Filmmakers Saba Dewan and Ranjani Mazumdar are looking at two different kinds of artistes from two different times
RECORDING CULTURE is an exciting intellectual enterprise. It helps understand change, continuity, and distortions. The Indian Foundation for the Arts (IFA) has recently sponsored research into two changing areas of cultural expression that are on a decline - the figure of the tawaif by film-maker Saba Dewan and the changing face of the Bombay film poster artists by Ranjani Mazumdar, researcher and film-maker. Saba and Ranjani made presentations on their projects at an IFA meet here recently.
Saba Dewan has directed around 15 documentary films on issues relating to communalism, human rights, gender, and sexuality.
Saba has already filmed 36 hours of footage over the last two years for the yet-to-be-completed film on the tawaif tradition.
Identity as artiste
The film, tentatively titled In Search of Umrao, will look at the tawaif's identity as an "artiste", that Saba says "is critical to her survival". The tawaifs contributed to music, dance, theatre, film, and the Urdu literary tradition.
They contributed particularly to the traditions of Thumri, Kathak, and Ghazal. "I am exploring the relationship between the aesthetics that the tawaif expressed and her sexual identity," says Saba. Tawaifs were not looked upon as artistes because they were seen, primarily, as figures of sensual entertainment.
Saba will attempt to show that while the tawaif was "in the control of patriarchal aesthetics, she did enjoy some degree of autonomy" precisely because of those very aesthetics because she could sing, play the harmonium, dance, act, and recite the best of Urdu poetry.
Saba's concerns turned towards gender and sexuality somewhere in the middle of her film-making career.
She began with films on communalism and rights. Nasoor, for instance, made at the time of her graduation from Jamia Millia, captured the Meerut riots in 1985-86, Dharam Yudh looked at the organising strategies of the VHP before the Babri demolition, and the second shoot of Nasoor re-examined Meerut "in normal times" to capture underlying tensions in the textile city.
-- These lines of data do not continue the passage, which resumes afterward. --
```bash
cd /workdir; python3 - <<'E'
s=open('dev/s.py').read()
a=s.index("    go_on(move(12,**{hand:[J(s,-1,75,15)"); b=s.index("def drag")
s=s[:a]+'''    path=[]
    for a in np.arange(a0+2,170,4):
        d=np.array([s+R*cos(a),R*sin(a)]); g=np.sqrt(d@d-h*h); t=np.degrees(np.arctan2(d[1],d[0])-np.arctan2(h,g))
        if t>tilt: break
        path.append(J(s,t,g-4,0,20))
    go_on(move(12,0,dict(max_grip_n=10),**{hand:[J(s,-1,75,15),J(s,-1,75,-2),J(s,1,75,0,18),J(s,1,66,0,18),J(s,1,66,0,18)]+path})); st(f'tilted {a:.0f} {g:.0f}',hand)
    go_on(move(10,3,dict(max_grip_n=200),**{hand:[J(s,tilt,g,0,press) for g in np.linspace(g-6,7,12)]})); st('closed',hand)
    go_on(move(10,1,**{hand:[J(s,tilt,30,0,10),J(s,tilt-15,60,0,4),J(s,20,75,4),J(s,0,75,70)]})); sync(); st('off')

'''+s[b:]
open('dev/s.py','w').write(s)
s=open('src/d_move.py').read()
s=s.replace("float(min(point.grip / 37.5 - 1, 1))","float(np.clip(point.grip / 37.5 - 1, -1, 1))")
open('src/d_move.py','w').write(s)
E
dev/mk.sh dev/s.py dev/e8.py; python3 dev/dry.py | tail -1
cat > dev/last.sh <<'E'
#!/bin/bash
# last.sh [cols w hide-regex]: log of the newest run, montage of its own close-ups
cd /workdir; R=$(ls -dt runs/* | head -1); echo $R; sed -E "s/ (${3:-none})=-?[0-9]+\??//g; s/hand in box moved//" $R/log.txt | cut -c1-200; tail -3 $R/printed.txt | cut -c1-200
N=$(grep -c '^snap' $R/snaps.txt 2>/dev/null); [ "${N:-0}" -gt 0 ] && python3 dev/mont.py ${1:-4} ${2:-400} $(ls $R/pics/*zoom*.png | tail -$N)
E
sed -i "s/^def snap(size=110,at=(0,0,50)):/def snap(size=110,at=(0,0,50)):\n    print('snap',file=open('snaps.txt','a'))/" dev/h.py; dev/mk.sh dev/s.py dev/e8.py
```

Her latest film, Sita's Family, relates to gender. "This explores three generations of women myself, my mother, and grandmother. We always analyse the other, but not the self.
So, this is about us and our double burdens," explains Saba. In Search of Umrao, which she is shooting right now, lends perspective to her concerns. "I am moving towards an understanding of the female body, its control and the controls that follow from there... "
Ranjani Mazumdar, the other film-maker IFA is funding, is visiting faculty at the AJK Mass Communication Research Centre, Jamia Millia. Ranjani recently completed her doctoral dissertation titled Urban Allegories: The City in Bombay Cinema 1970-2000, from the Tisch School of Arts, New York University.
Ranjani's work on the changing face of the Bombay film poster looks at how the film poster is made, travels, and is received in urban, semi-urban, and rural India. Posters are seen everywhere on the city walls, in public toilets, pan shop... But the poster has also journeyed from the street to the museum and has acquired cultural and financial value. The hand-painted form that at one time cost Rs. 3 on the pavement is now being purchased for lakhs by art houses in New York and London.
She points out that the design, make-up, colouring, portrayal of the actor/actress, and symbols of action or comedy on the poster is determined by the audience to which it travels. The presence of digital technology and photography may threaten the "poster artist", but it could also prove productive if returns from the high financial and cultural value they have acquired trickle down. This is because the digital era is also an "era of nostalgia", says Ranjani.